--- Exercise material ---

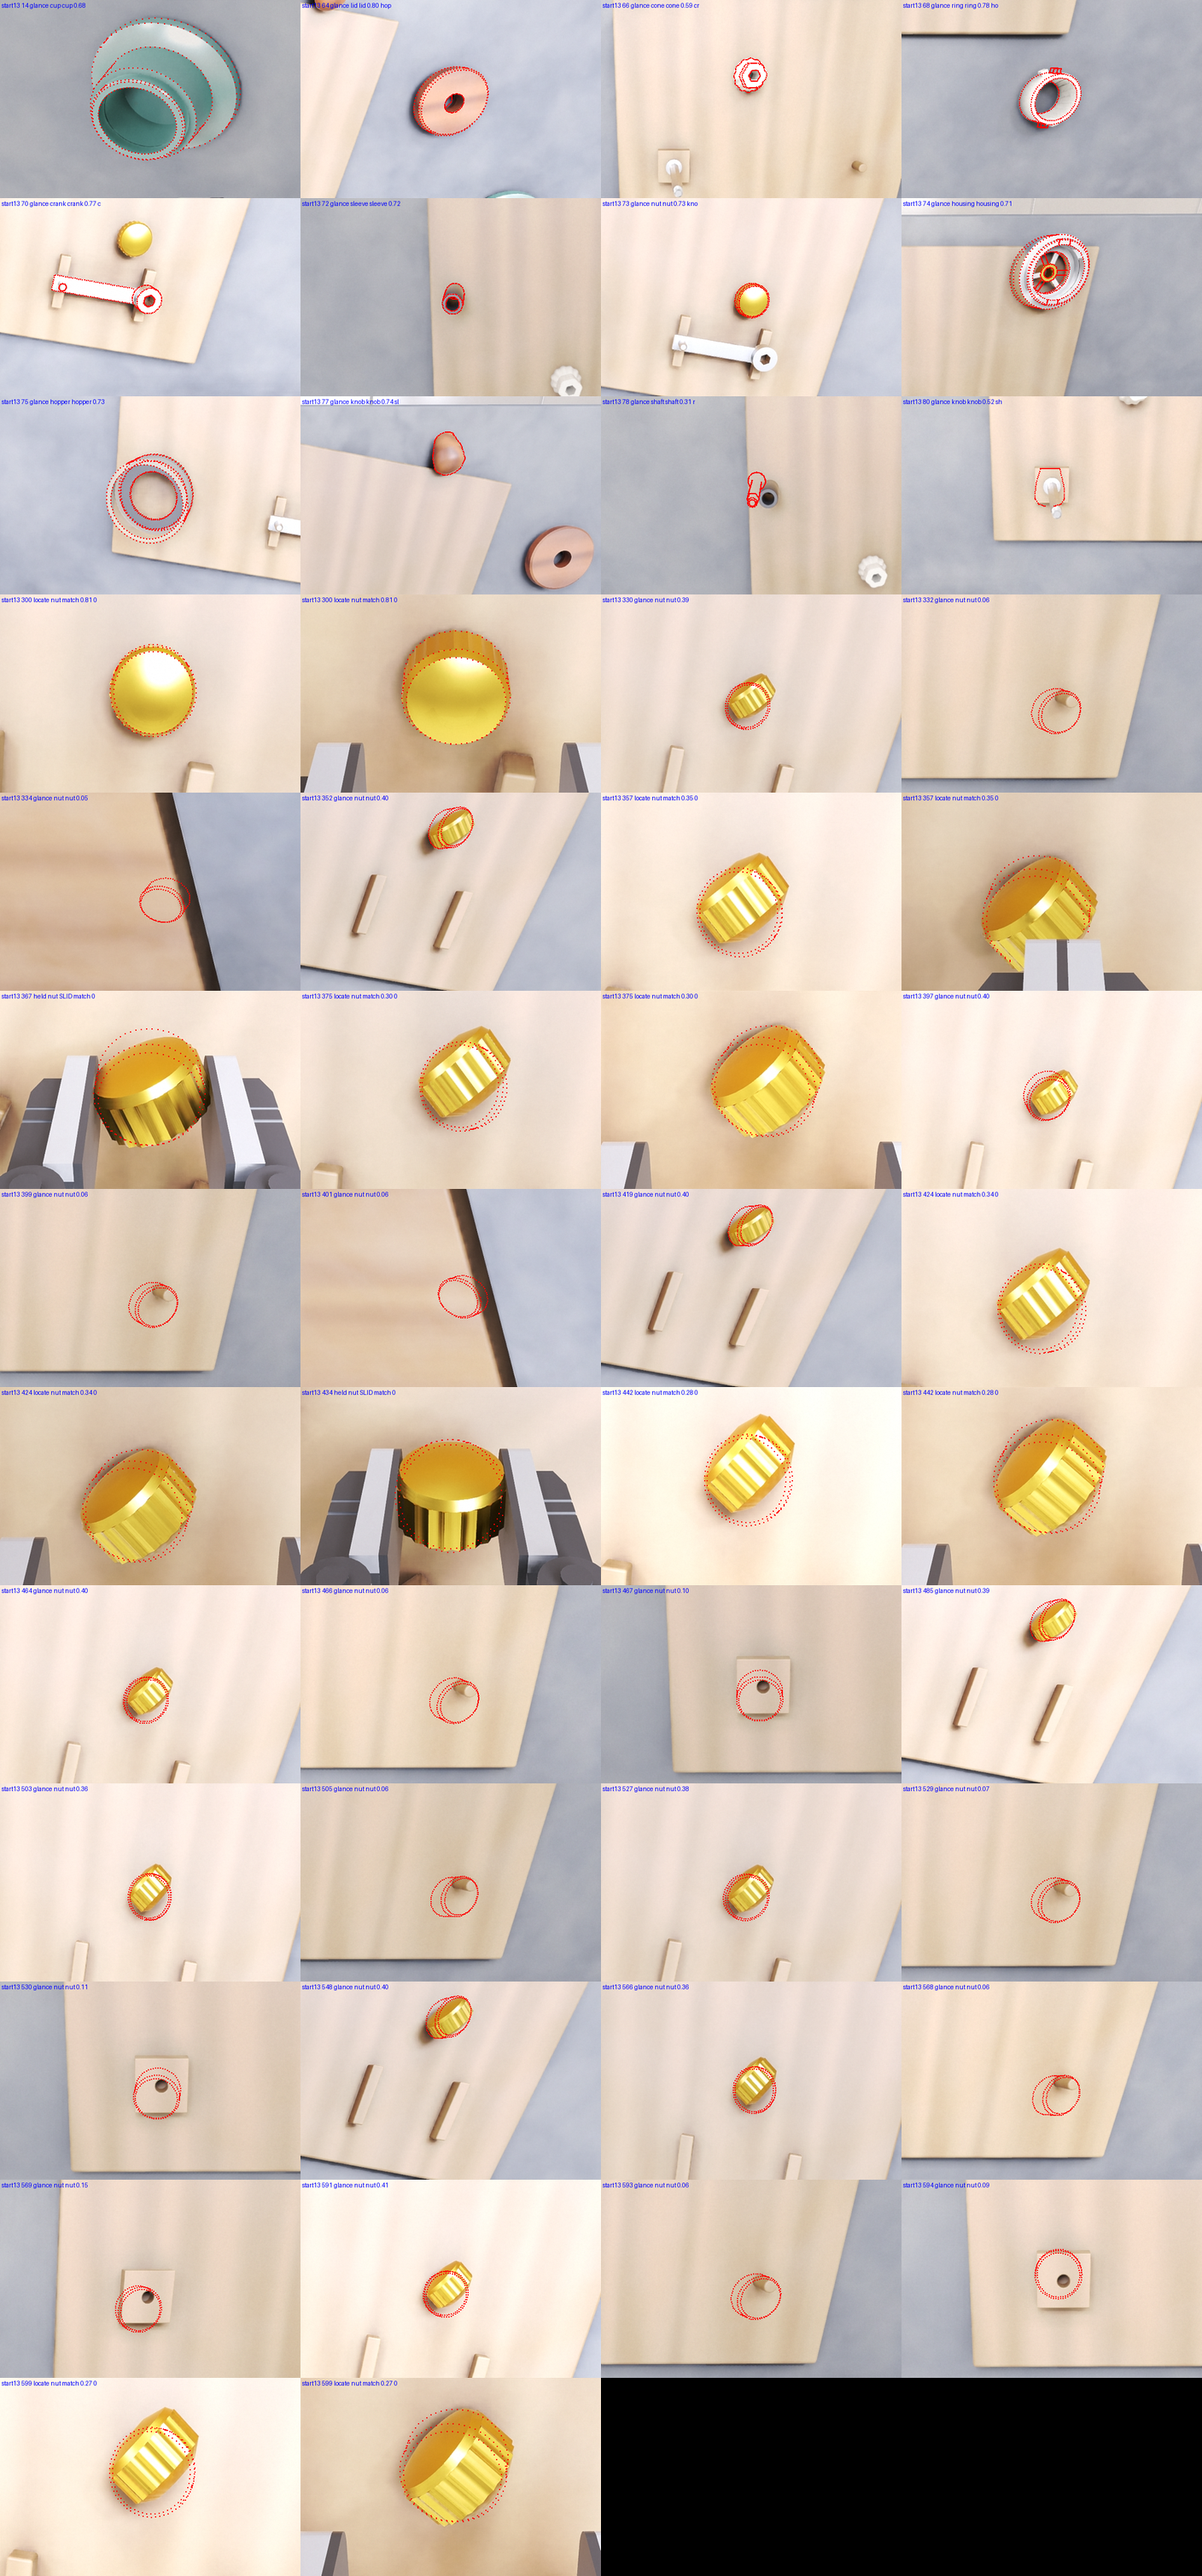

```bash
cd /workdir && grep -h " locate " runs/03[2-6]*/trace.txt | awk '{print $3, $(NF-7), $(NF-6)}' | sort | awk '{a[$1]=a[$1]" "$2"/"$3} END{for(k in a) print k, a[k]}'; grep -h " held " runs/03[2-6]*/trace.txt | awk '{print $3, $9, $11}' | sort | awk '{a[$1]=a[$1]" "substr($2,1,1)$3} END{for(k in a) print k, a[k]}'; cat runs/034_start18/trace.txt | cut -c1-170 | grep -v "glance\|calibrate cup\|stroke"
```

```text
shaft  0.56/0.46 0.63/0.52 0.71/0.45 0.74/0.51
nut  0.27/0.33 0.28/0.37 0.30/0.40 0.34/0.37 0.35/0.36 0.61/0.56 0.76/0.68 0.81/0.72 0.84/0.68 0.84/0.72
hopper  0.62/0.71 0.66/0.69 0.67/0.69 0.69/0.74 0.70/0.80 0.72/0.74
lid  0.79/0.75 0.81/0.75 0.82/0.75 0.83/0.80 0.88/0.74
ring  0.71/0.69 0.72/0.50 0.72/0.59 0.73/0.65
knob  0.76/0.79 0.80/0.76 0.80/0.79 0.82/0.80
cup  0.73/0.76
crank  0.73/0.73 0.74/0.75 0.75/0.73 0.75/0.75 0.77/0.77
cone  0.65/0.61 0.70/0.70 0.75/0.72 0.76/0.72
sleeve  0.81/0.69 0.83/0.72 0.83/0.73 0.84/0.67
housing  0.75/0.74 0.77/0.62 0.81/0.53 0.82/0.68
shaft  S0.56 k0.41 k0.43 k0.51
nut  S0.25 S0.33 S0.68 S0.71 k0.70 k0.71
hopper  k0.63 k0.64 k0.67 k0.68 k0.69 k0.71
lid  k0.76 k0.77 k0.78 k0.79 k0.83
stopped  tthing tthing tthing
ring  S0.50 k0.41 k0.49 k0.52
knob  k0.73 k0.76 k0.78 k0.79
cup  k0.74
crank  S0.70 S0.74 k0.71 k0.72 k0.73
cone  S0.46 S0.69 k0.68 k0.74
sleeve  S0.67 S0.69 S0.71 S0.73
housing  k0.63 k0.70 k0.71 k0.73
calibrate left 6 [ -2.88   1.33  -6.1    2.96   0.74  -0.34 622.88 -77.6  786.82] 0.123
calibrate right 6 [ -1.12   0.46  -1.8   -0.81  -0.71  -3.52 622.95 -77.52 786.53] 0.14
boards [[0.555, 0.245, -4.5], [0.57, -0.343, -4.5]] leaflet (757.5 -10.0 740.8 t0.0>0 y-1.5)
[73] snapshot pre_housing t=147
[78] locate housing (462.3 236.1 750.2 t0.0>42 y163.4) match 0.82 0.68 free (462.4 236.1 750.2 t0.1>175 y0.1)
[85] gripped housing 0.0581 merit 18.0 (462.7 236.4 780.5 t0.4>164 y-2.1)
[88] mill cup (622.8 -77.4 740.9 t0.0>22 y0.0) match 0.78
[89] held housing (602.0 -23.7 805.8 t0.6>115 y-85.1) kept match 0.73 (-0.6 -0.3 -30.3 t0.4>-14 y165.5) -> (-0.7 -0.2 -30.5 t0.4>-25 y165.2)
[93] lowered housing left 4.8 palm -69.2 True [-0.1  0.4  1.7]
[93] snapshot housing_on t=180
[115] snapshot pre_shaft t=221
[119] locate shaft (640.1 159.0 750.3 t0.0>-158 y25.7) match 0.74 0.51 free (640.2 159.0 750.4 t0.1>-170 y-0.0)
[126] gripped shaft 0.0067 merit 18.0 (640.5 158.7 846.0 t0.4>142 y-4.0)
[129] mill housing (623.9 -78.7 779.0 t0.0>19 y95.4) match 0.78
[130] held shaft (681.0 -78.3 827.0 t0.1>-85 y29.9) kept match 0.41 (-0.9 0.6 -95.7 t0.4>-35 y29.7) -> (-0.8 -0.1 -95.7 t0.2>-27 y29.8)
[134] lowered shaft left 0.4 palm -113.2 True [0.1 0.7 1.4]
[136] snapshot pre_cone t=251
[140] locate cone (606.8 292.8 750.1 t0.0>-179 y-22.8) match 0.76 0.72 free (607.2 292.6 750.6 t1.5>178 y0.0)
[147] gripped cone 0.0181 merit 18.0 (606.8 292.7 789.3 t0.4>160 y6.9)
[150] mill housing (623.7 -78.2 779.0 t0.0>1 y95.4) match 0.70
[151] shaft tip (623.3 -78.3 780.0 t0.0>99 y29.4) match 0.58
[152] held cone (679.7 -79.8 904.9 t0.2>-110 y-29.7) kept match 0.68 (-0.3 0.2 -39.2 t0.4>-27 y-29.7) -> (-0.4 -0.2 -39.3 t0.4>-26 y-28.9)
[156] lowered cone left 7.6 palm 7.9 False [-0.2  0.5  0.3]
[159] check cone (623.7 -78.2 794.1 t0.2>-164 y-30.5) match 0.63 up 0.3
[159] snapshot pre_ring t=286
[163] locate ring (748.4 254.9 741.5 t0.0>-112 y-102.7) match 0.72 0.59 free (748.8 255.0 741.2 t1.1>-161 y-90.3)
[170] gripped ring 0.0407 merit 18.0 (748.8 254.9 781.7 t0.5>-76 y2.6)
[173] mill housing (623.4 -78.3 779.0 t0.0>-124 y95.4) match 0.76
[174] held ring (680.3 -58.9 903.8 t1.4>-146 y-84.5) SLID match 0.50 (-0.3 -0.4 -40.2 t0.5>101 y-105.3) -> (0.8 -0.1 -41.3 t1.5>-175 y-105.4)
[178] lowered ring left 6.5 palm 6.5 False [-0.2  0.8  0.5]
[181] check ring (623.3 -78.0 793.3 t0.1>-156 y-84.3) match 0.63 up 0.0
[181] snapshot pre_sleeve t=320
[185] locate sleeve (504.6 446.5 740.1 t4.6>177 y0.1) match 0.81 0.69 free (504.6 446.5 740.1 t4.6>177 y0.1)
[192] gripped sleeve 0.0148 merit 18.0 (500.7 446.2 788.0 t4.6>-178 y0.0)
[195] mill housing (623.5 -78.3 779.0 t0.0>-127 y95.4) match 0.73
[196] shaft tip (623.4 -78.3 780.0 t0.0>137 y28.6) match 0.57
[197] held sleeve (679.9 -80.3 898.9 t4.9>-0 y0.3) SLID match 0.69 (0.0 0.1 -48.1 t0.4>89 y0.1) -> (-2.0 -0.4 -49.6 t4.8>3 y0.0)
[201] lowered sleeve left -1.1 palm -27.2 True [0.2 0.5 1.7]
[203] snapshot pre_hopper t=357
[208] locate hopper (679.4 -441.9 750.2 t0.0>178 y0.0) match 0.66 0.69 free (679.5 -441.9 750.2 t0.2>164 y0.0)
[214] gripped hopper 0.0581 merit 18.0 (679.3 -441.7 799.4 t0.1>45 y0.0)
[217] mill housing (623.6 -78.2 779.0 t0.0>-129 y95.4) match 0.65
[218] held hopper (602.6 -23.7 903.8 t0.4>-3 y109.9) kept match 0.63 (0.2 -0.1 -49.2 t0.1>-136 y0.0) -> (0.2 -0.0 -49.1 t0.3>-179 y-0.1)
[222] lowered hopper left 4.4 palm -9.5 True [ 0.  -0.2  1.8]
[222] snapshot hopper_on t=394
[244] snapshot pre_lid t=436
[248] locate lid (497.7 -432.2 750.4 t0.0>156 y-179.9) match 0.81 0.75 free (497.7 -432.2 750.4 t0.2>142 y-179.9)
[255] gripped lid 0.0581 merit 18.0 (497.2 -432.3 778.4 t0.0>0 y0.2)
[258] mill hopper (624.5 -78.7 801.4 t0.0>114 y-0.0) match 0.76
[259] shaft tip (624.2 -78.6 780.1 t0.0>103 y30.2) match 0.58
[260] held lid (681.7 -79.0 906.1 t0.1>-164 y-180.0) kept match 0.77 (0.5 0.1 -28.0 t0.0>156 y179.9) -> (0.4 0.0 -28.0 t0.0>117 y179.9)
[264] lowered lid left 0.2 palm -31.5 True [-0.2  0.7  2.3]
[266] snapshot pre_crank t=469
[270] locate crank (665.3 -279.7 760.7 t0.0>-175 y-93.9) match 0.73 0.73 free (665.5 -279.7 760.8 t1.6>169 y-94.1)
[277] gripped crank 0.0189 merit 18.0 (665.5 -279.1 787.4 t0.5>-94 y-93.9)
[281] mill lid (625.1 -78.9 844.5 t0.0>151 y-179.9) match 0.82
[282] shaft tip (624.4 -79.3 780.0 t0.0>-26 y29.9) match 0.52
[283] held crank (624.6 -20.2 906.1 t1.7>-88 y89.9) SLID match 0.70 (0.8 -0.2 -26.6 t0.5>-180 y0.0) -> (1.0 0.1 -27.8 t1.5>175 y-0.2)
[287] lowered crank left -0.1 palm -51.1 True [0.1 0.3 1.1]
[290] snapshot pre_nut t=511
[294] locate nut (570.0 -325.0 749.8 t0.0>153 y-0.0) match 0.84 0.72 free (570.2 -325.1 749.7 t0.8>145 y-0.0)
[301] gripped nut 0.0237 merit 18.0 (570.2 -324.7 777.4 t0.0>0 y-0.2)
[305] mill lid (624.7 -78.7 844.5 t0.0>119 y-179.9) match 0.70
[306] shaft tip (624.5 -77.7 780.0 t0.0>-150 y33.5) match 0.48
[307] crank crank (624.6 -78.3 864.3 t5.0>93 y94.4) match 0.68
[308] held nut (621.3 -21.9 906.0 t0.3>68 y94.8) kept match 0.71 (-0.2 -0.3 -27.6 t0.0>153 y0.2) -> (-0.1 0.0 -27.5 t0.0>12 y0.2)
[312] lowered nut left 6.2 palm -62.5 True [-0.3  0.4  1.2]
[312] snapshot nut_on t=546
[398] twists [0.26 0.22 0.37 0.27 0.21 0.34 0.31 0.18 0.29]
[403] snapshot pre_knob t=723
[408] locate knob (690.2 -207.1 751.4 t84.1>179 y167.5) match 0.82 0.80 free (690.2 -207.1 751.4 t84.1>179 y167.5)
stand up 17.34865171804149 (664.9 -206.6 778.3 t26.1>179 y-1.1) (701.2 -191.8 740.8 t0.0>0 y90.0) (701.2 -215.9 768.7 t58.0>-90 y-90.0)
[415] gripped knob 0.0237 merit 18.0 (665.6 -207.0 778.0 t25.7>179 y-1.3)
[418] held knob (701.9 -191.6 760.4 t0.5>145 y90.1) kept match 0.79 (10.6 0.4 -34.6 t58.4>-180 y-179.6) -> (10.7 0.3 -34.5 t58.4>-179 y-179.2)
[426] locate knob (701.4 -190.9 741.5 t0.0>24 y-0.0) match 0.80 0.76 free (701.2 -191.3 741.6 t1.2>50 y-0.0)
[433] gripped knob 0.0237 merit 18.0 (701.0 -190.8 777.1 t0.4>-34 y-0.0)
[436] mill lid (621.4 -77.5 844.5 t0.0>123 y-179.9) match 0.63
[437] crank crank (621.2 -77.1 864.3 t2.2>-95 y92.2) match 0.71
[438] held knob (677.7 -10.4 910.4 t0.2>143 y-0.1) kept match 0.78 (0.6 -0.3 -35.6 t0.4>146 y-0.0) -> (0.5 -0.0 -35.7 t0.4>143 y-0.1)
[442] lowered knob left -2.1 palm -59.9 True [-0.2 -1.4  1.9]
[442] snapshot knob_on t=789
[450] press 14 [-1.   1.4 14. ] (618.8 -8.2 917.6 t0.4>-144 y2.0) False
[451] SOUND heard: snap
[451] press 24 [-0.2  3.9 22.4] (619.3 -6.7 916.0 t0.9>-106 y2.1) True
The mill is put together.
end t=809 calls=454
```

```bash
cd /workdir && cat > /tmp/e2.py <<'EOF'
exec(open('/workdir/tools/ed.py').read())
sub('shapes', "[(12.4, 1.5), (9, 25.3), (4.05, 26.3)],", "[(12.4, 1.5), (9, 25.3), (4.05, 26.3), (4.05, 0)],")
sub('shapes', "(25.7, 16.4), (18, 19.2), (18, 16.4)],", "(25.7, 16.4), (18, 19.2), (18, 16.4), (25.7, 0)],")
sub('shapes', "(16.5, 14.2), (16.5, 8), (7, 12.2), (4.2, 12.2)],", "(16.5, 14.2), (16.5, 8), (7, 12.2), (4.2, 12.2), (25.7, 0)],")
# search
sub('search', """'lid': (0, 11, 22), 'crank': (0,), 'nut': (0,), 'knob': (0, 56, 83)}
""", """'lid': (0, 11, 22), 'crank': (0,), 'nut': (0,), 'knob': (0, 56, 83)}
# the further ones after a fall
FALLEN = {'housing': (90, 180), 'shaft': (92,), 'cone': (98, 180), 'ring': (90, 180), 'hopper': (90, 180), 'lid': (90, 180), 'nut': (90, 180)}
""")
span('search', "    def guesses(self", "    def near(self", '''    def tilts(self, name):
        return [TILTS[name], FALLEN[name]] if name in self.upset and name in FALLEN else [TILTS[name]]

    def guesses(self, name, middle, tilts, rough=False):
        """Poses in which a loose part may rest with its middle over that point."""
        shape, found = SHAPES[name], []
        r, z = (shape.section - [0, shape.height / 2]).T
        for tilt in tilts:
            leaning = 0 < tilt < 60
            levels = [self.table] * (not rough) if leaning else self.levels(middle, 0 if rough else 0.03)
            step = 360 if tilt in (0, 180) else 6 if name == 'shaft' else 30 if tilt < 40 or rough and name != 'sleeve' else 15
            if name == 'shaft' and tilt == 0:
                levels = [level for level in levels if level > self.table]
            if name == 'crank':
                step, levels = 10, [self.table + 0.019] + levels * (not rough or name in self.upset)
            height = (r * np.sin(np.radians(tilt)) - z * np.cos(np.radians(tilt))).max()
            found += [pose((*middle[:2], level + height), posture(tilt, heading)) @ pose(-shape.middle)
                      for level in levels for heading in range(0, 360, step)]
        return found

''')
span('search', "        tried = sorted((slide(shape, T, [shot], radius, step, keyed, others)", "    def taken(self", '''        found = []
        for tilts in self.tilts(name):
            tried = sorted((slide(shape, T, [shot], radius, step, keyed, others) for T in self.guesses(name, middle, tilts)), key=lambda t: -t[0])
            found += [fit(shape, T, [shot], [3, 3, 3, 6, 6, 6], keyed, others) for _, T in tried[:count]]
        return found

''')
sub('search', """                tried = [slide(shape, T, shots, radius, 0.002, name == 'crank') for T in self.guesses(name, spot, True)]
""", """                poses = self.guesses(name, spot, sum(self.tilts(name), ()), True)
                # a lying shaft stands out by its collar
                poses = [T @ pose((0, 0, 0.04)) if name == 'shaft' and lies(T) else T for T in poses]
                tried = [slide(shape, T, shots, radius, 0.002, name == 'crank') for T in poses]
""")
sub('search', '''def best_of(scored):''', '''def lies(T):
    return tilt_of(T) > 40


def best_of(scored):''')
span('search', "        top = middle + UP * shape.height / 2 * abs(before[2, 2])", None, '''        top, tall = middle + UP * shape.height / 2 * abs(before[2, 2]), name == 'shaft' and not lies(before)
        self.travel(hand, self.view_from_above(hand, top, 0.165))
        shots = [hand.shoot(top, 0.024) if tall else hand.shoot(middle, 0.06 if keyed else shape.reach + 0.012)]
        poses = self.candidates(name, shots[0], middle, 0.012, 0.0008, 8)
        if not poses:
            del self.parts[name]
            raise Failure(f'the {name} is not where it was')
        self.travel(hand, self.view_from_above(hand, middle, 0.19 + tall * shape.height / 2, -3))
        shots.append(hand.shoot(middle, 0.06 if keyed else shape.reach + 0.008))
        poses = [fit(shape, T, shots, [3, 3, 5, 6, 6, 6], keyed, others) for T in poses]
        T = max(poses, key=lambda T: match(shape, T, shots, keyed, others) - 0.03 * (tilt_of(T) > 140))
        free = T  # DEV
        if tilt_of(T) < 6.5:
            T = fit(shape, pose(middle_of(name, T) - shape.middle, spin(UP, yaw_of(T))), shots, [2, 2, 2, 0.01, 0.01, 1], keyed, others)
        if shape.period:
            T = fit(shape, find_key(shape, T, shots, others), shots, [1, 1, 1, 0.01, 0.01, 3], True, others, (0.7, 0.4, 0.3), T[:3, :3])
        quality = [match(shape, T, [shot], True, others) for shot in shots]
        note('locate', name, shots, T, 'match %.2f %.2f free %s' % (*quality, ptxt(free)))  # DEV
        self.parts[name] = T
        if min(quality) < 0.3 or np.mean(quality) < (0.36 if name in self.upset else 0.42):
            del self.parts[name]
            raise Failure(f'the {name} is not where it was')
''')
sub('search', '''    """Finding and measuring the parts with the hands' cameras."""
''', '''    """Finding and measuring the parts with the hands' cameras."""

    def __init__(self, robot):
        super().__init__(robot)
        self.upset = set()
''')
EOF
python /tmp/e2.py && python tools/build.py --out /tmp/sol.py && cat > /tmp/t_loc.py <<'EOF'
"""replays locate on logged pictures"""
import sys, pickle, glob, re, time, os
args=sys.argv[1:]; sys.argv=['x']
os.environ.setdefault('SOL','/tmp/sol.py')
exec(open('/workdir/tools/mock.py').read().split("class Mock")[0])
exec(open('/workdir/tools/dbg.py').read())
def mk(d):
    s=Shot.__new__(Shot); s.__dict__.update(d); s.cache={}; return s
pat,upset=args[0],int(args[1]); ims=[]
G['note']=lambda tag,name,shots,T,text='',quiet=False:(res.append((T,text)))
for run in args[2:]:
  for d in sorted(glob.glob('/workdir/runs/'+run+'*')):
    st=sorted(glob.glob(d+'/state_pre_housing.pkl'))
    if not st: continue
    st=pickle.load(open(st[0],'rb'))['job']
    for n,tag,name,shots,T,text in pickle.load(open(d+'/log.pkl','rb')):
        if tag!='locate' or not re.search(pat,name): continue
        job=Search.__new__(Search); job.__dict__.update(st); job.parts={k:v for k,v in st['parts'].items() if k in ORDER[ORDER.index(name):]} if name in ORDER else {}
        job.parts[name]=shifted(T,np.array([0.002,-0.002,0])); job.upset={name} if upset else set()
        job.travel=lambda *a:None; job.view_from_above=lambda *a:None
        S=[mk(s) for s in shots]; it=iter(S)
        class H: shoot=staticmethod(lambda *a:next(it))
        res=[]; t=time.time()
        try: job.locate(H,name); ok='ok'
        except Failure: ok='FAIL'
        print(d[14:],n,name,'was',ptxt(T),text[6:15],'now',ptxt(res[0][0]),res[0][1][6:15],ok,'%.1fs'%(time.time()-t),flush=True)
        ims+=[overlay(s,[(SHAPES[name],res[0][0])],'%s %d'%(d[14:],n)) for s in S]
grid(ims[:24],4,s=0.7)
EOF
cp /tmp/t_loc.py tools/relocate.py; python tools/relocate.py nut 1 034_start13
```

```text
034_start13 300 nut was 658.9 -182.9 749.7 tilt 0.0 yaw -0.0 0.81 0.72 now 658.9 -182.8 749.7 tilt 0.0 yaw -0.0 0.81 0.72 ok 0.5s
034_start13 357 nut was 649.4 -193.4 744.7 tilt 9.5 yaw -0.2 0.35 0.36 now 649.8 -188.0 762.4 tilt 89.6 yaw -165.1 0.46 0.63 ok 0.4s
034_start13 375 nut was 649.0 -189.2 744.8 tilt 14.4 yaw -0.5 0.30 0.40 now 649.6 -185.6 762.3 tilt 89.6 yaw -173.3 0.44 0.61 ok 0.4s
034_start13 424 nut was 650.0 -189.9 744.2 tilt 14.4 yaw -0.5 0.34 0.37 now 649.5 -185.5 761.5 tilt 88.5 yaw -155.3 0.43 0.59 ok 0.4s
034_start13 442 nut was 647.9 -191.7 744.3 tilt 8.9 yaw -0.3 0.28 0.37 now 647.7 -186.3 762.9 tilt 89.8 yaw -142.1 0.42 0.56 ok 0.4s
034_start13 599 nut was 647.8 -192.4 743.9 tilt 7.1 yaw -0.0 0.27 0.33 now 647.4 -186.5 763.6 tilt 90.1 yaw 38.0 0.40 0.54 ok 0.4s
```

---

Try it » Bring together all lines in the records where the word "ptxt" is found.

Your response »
        note('locate', name, shots, T, 'match %.2f %.2f free %s' % (*quality, ptxt(free)))  # DEV
        print(d[14:],n,name,'was',ptxt(T),text[6:15],'now',ptxt(res[0][0]),res[0][1][6:15],ok,'%.1fs'%(time.time()-t),flush=True)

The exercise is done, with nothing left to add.